Smith won a scholarship to San Jose State and worked hard to be a “C” student. He also played basketball but gave that up and refused to play football to dedicate himself to his studies. By his senior year, he had broken several world records. He was later recruited by a San Jose State professor to organize athletes to potentially boycott the 1968 Olympics to protest racism. He also joined the Olympic Project for Human Rights, which wanted to ban South Africa from the games, hire more black coaches and administrators, and force International Olympic Committee President Avery Brundage, who was considered racist, to resign from his post (276).
The boycott of the 1968 Olympics was canceled, but the athletes decided that if they won, they would make a gesture on the podium. Smith pulled a muscle in the semifinal of the 200-meter race, but he recovered and won the race with a record that stood for 11 years. On the way to the podium, he and teammate John Carlos donned black gloves, stood in stocking feet to symbolize black poverty, and wore beads and a scarf to symbolize black lynching. As the American national anthem played, Carlos and Smith raised their fists and bowed their heads as Smith recited the Lord’s Prayer to himself. Though tame by today’s standards, their protest was widely criticized, and Smith received death threats. He had to drop out of college and finish later, and he struggled to support his wife and son. The Los Angeles Rams, who had drafted him, reneged, and he played on the Cincinnati Bengals taxi squad for three years at a low salary. His wife committed suicide (277-79).
Smith survived because of his education. While Carlos dropped out of school, Smith earned a master’s in sociology, and after the Bengals team cut him, he taught and coached at a high school in the Bay Area. He was hired at Oberlin College to teach sociology and coach track. He later married an Oberlin graduate and had another child—Danielle—and returned to California, where he was hired by Santa Monica College as a track coach, where he still works. He tells his athletes to focus on their education, which saved him during the hard times. He tells them “‘education before athletics’” (281). Even though Danielle is a gifted runner, he did not encourage her in the sport. He and his wife chose Crenshaw so that Danielle could stay connected to the neighborhood, and she is currently ranked first in the class.
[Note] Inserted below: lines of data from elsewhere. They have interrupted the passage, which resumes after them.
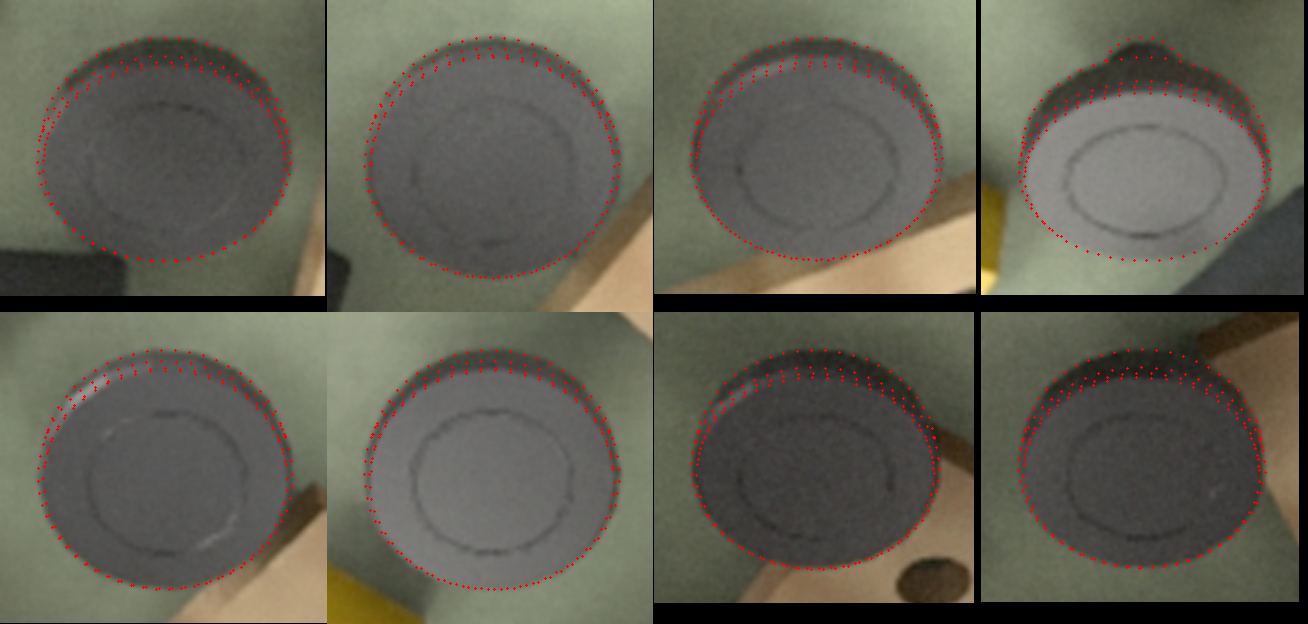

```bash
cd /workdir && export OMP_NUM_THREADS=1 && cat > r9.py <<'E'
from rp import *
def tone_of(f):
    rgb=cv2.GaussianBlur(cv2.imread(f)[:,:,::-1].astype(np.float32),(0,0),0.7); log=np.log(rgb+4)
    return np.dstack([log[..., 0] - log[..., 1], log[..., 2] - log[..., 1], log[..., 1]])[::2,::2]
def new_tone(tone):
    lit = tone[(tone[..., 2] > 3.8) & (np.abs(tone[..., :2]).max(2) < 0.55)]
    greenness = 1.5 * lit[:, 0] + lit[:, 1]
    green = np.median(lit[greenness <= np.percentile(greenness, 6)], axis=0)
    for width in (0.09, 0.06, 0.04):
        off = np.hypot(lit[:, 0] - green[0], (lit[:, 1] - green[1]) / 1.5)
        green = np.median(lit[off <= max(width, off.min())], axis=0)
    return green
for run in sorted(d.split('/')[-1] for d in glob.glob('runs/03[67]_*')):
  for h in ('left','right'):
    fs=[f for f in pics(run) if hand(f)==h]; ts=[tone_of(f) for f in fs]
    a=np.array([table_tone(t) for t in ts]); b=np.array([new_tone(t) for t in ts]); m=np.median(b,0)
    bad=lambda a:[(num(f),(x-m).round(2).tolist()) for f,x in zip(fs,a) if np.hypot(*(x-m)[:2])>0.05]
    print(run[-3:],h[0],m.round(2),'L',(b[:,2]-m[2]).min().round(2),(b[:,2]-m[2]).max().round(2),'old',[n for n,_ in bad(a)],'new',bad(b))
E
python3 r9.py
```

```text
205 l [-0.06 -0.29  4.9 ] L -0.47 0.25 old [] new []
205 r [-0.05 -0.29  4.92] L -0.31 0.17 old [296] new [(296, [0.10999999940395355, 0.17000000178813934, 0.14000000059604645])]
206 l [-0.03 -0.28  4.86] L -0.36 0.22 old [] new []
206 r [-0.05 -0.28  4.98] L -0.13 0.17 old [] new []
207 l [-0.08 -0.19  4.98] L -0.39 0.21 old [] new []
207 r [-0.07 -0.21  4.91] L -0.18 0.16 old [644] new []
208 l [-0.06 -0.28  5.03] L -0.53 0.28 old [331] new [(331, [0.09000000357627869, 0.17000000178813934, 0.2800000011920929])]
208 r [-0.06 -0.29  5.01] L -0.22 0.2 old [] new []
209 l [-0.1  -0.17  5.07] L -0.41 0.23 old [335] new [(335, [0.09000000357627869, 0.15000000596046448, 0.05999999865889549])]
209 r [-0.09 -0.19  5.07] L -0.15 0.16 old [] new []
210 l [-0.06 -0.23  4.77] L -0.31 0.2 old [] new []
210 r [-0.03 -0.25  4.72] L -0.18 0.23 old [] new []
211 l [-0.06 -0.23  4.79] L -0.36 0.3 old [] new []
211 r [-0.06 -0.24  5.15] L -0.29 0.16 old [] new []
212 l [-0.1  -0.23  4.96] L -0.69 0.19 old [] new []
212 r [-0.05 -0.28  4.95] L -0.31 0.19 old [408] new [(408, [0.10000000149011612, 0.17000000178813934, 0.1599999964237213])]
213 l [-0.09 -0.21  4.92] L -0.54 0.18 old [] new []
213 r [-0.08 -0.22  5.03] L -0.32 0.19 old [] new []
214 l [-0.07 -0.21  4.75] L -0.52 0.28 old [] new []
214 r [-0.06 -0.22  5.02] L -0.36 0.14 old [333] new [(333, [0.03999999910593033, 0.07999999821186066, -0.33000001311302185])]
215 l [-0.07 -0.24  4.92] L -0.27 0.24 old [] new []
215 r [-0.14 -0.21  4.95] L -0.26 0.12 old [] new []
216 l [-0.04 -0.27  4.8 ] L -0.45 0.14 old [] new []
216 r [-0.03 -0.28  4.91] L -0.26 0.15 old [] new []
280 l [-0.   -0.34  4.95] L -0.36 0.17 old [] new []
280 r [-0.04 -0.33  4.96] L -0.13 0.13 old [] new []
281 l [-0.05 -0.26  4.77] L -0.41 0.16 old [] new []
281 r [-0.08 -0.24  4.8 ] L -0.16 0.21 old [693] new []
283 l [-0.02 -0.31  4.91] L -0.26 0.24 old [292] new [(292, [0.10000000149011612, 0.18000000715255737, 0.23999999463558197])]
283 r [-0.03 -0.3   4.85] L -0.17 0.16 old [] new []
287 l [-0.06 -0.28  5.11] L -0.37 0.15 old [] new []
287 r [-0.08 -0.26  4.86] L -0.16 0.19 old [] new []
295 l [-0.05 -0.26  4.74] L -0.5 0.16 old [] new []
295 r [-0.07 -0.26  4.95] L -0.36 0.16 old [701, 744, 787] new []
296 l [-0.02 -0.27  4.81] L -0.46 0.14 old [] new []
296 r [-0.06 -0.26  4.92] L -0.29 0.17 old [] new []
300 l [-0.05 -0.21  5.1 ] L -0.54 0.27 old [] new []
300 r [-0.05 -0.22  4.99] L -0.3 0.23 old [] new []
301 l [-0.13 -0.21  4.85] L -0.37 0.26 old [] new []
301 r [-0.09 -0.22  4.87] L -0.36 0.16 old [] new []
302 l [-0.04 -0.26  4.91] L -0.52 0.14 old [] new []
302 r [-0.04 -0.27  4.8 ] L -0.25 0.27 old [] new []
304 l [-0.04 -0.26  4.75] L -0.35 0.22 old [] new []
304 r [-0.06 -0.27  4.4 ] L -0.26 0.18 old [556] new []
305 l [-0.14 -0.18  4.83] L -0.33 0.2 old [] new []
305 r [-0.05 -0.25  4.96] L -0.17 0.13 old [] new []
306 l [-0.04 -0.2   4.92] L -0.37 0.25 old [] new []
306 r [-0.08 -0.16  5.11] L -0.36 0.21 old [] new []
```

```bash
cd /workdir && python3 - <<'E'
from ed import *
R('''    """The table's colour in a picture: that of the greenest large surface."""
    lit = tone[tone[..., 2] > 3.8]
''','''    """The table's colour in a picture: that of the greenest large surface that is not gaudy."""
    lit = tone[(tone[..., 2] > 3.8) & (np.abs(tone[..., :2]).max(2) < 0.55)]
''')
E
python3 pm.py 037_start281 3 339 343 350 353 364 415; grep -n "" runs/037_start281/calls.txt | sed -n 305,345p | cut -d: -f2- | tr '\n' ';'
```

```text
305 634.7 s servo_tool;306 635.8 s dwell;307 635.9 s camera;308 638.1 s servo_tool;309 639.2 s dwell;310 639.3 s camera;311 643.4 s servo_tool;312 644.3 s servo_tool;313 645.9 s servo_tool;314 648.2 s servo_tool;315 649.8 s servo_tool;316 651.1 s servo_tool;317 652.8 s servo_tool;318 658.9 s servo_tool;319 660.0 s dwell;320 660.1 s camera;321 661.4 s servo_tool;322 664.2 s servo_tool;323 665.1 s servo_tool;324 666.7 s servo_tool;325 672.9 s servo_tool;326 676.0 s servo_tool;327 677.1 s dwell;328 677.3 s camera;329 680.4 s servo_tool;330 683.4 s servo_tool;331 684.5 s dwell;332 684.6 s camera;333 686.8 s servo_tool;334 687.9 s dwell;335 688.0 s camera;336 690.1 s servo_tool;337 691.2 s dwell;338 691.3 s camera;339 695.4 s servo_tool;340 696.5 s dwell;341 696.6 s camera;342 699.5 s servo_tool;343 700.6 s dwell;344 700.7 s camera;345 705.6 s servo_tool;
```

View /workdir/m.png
She receives an academic scholarship to Pitzer and is still waiting to hear from Stanford.
After Little’s success in inviting Smith to speak in her class, she stops Smith in the hallway to speak about how she was called a “fucking white bitch” (284). Braxton believes these two incidents capture Little’s talent as a teacher and her problems as a person.
Little is so upset about the “fucking white bitch” (285) incident that she does little to instruct her students in Hamlet. They begin reading the play, and Corwin has to step in to try to explain it to them. The students are appreciative of his help, and they explain to Little that their parents are too busy working to step in on her behalf in this situation.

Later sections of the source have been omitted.